Возможно, увидев с этой ограды разложение тела, Гюстав стал тем робким и сосредоточенным в себе мальчиком, каким его описывают. Он был отчужден и ироничен, высокомерен, но полон сознания своей тленности, а также своего могущества. Прочитай его лучшие произведения — не те образцы эпитетов, скучные ювелирные витрины слов, но самые жестокие страницы этого беспощадного романа, и ты заметишь, что именно этот мальчик, чувствительный и разочарованный одновременно, описывает жестокость жизни со злобным наслаждением. Меланхолия и грусть образуют задник сцены. Мир отталкивает его, ранит, внушает скуку, и он горделиво решает создать другой мир, по своему образу и подобию. Он не станет спорить с гражданским обществом, как с наивной несправедливостью к своему таланту претендовал Бальзак, но будет соперником самому Богу. Зачем было бы творить, если бы данная нам действительность нас удовлетворяла? Бог не сочиняет художественных произведений, они рождаются из нашего несовершенства, из недостатков мира, в котором нас заставили жить. Ни я, ни ты не просили, чтобы нас произвели на свет, нас вытащили сюда насильно.
И не подумай, что Флобер написал историю этой несчастной, потому что его попросили, — нет, он написал, повинуясь внезапному предчувствию, что благодаря этой истории из полицейской хроники он сумеет написать собственную, потаенную историю, высмеяв себя самого с жестокостью, с которой лишь великий невропат способен говорить о своем «я», выставляя себя в смешном виде через образ провинциальной, жалкой невропатки, которая, как он, любила дальние страны и чужие края. Перечитай главу VI, и ты увидишь, как он наслаждается другими временами и местами, путешествиями и почтовыми каретами, похищениями и экзотическими морями: романтические иллюзии в чистом виде, как они навсегда запали в душу этому мальчугану, забравшемуся на ограду. Таким образом, тема этого романа — тема его собственного существования, с каждым днем возрастающая дистанция между реальной жизнью и фантазией. Грезы, превратившиеся в пошлую действительность, возвышенная любовь, обернувшаяся смехотворной интрижкой. Что оставалось этой бедняжке, кроме самоубийства? И, принеся в жертву несчастную, беззащитную, смешную деревенскую мечтательницу, Флобер (с грустью) спасает себя.
Спасает себя… Так только говорится, таково поверхностное суждение, каким оно бывает всегда, когда мы за собой не следим. Но я знаю, что пролепетала бы моя мать со слезами на глазах, думая уже не об Эмме, а о нем, о несчастном, оставшемся жить Флобере: «Да поможет ему Бог!»
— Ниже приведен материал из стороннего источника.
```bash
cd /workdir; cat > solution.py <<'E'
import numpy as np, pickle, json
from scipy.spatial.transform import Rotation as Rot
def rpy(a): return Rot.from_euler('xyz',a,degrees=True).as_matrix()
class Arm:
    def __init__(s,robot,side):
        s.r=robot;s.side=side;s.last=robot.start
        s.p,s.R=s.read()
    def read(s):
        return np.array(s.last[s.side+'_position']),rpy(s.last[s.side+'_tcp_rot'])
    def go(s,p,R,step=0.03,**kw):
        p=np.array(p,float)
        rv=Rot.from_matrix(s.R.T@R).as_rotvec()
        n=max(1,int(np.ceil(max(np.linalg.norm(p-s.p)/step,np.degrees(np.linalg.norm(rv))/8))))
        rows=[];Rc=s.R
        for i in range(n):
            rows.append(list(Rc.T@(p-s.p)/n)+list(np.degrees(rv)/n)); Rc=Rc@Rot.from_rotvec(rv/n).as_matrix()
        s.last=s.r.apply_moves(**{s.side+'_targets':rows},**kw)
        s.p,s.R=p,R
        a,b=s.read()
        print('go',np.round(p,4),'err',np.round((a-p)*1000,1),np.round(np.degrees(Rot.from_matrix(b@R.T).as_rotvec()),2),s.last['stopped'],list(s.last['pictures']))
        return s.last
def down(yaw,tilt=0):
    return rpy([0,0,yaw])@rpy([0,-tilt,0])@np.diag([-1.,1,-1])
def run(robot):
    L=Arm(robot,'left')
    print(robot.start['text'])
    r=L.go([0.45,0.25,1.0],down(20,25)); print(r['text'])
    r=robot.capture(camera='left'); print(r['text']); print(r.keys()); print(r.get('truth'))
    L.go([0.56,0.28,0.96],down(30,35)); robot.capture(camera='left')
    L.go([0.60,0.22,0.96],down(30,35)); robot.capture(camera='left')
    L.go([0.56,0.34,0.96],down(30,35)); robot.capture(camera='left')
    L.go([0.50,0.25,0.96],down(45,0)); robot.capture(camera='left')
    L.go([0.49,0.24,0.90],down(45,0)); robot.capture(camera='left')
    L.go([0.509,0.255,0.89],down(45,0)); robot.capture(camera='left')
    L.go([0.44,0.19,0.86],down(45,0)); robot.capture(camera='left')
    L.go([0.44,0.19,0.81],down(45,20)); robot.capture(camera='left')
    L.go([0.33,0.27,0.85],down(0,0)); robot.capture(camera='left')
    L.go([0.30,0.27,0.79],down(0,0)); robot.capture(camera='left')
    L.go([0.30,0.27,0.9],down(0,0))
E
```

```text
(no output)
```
Столкновение романтической души с миром звучит здесь саркастическим диссонансом, описано с садистской яростью. Чтобы уничтожить или высмеять свои собственные иллюзии, автор создает сцену ярмарки, карикатуру на буржуазное бытие: внизу, на площади, речи муниципальных чиновников, наверху, у окна грязного гостиничного номера, другая риторика, риторика Родольфа, обольщающего Эмму шаблонными фразами. Жестокая диалектика пошлости посредством которой романтик Флобер, строя пугающие гримасы, издевается над ложной романтикой, — так истинно религиозного человека может стошнить в церкви, заполненной ханжами. Это и есть Флобер! Патрон объективности!
И, кстати сказать, прошу тебя больше не употреблять это слово — это почти то же самое, что говорить мне о субъективности науки. Гордись тем, что принадлежишь континенту, который в столь малых и слабых странах, как Никарагуа и Перу, породил столь грандиозных поэтов, как Дарио[88] и Вальехо[89]. Будем самими собой, раз и навсегда! Пусть господин Роб-Грийе[90] не поучает нас, как надо писать романы. Пусть оставит нас в покое. И главное, надо, чтобы талантливая молодежь, вроде тебя, перестала со священным трепетом слушать то, что нам приказывает тамошняя помесь византийцев с террористами. Если варварские страны дали столько великих творцов, то лишь потому, что были далеки от этих судилищ утонченных умов: вспомни о русских, о скандинавах, о североамериканцах. Итак, забудь о приказах, приходящих из Парижа, отдающих парфюмерией и салонами мод.
Объективность в искусстве! Если наука может и должна отказаться от «я», для искусства такое невозможно, и тщетны попытки представлять это его долгом. Подобная «импотенция» и есть сила искусства. Фихте говорил (примерно так), что объекты искусства это создания духа, а Бодлер считал искусство магией, охватывающей и творца и мир. Таинственные пещеры, в которых обитают творения Леонардо, голубоватые загадочные доломитовые скалы, мерцающие словно на дне морском, позади его странных лиц, — что они, как не выражение духа Леонардо.